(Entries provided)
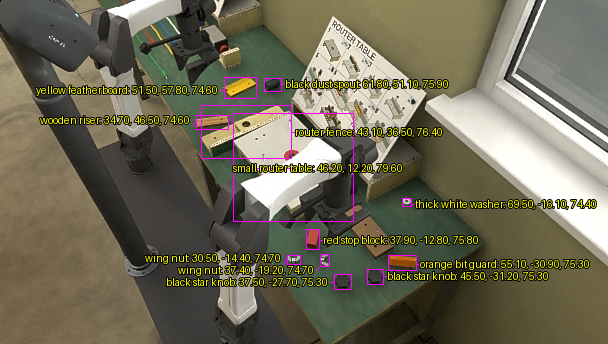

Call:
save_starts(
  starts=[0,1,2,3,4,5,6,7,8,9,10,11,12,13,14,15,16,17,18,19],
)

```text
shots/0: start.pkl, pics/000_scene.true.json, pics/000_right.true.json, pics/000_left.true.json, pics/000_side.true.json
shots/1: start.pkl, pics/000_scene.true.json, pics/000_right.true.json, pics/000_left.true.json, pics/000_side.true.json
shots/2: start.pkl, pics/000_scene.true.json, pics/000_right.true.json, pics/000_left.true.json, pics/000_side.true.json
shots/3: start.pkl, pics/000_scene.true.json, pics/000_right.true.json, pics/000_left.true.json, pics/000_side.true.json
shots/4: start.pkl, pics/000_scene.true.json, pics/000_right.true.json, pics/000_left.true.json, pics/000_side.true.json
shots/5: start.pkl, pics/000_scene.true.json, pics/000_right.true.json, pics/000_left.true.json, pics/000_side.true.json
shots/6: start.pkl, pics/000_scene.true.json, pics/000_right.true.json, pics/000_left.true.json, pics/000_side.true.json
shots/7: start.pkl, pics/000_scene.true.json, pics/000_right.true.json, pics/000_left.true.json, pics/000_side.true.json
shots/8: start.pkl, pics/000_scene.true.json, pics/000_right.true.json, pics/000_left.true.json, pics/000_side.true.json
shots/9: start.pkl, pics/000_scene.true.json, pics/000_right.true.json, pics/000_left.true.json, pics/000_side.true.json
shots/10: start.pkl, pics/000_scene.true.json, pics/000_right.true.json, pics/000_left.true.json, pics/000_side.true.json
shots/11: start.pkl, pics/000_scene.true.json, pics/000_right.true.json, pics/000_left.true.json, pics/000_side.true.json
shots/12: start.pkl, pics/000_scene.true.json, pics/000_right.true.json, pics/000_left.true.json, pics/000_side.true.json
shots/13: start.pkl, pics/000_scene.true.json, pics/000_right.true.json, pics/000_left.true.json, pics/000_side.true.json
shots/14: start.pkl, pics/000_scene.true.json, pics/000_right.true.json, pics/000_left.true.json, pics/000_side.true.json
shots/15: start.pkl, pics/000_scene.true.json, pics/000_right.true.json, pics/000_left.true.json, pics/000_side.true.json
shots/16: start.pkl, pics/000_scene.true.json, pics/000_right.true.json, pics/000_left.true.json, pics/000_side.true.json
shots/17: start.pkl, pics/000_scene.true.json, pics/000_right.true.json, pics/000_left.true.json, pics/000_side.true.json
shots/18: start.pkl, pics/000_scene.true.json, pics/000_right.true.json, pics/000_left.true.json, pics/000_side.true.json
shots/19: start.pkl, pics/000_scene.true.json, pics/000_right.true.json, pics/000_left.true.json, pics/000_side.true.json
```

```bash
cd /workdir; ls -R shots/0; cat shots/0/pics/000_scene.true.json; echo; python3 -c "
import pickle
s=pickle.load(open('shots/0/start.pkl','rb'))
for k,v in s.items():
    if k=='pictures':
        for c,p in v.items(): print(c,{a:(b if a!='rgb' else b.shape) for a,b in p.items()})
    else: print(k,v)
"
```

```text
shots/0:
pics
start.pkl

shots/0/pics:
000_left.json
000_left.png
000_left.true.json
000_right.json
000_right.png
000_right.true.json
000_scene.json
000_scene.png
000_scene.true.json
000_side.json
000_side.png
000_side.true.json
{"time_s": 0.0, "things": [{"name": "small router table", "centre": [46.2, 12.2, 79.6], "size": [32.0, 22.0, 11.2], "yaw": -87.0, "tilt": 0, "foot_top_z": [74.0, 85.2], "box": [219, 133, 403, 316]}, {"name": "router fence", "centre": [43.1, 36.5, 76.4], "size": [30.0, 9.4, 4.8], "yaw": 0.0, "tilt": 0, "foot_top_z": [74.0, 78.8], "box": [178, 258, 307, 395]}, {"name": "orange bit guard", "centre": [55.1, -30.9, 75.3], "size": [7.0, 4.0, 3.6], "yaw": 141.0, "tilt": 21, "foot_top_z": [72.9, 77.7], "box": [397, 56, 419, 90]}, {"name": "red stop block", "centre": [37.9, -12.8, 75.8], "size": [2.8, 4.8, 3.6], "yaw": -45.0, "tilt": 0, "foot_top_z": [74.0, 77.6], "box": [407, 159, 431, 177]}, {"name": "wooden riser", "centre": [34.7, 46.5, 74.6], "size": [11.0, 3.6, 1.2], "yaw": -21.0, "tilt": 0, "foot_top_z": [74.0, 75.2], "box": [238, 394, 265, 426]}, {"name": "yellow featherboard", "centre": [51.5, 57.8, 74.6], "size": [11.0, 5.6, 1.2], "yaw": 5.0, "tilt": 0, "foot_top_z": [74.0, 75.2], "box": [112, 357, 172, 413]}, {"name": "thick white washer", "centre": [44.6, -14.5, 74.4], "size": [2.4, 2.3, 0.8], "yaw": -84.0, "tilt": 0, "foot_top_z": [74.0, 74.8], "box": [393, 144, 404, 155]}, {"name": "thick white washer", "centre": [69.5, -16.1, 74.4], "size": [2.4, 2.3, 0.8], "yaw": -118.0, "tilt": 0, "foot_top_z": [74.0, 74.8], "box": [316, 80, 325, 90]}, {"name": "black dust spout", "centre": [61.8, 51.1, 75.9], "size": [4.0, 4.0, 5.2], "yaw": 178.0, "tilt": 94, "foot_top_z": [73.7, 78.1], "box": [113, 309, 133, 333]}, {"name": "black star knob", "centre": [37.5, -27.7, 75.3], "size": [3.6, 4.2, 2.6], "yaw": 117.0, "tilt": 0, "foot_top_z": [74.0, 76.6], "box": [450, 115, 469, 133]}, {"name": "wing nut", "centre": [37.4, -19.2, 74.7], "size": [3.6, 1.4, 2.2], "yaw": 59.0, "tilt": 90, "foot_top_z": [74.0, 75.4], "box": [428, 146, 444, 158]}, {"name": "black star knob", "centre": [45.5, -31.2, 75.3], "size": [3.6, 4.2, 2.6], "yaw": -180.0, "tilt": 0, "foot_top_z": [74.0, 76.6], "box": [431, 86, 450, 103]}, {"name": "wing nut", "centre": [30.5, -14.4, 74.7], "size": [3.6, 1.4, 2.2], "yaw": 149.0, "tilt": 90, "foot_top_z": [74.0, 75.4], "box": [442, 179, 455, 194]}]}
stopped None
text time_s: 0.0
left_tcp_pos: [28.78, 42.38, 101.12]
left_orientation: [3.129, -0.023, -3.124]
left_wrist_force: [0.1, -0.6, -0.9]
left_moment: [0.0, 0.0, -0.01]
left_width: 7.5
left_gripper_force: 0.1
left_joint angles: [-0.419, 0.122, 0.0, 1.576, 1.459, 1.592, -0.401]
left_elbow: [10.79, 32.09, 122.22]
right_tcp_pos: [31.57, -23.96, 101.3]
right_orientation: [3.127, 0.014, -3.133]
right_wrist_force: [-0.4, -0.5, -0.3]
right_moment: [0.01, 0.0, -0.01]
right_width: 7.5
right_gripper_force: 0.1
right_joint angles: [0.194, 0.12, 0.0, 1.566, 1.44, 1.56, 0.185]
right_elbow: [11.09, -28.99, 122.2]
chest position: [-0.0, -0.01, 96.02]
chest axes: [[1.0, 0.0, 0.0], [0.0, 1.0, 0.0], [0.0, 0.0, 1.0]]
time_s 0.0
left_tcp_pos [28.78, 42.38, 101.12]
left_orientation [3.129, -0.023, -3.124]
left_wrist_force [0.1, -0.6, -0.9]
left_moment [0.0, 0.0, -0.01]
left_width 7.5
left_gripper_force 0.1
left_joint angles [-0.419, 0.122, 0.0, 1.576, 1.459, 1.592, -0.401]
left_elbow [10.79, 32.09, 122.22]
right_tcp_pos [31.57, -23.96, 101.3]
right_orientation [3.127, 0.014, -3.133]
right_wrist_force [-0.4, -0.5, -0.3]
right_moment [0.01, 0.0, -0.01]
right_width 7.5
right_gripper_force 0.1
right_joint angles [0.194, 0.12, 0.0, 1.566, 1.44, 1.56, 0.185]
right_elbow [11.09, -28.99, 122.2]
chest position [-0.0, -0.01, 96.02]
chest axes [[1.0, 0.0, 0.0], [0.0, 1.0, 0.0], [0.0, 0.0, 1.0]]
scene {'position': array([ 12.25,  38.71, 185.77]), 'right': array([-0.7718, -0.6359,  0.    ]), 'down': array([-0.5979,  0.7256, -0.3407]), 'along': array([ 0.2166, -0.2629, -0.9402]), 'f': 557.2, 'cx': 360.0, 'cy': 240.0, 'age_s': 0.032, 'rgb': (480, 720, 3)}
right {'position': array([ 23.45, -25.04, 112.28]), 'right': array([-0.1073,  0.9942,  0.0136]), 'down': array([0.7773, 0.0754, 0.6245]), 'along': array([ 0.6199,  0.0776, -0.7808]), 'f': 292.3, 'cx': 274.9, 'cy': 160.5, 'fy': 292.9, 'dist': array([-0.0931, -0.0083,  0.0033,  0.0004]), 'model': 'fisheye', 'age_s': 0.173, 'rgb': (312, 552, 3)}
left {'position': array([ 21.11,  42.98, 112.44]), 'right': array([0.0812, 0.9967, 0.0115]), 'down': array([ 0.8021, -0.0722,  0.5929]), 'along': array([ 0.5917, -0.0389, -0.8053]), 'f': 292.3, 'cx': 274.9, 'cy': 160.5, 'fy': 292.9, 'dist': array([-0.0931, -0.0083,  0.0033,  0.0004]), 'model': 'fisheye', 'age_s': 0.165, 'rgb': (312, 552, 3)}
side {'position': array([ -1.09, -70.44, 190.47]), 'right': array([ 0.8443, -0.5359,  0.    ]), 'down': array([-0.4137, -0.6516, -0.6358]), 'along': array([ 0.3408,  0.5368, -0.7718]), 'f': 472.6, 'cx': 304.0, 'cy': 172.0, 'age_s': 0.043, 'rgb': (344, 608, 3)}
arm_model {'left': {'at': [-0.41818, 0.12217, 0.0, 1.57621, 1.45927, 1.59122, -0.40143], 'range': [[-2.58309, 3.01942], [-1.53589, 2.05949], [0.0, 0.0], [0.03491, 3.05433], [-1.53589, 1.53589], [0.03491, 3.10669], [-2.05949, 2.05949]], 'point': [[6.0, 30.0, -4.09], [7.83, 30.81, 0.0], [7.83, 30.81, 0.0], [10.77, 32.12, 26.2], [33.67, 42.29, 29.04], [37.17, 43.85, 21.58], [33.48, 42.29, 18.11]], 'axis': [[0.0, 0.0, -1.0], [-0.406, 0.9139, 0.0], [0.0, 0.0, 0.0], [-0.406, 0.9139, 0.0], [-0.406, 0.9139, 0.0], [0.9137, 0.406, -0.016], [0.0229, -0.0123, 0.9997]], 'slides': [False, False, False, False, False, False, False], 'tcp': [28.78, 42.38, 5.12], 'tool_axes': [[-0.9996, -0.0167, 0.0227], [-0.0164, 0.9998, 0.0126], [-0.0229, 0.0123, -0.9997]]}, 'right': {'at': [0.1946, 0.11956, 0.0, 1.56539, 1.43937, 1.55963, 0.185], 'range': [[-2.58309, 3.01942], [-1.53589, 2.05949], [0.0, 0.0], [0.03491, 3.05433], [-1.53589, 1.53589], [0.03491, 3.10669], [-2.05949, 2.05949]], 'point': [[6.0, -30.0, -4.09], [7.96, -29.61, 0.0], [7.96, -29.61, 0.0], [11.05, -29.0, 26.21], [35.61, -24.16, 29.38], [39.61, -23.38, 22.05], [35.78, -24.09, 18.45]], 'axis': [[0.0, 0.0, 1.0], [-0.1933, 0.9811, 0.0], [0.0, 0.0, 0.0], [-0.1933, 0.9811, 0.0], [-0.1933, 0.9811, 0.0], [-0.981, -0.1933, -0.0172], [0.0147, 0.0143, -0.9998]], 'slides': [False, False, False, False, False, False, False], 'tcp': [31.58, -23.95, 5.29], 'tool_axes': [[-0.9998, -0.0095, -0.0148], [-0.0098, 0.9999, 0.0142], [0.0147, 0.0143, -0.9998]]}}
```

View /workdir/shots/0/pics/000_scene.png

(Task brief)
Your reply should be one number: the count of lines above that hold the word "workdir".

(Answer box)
2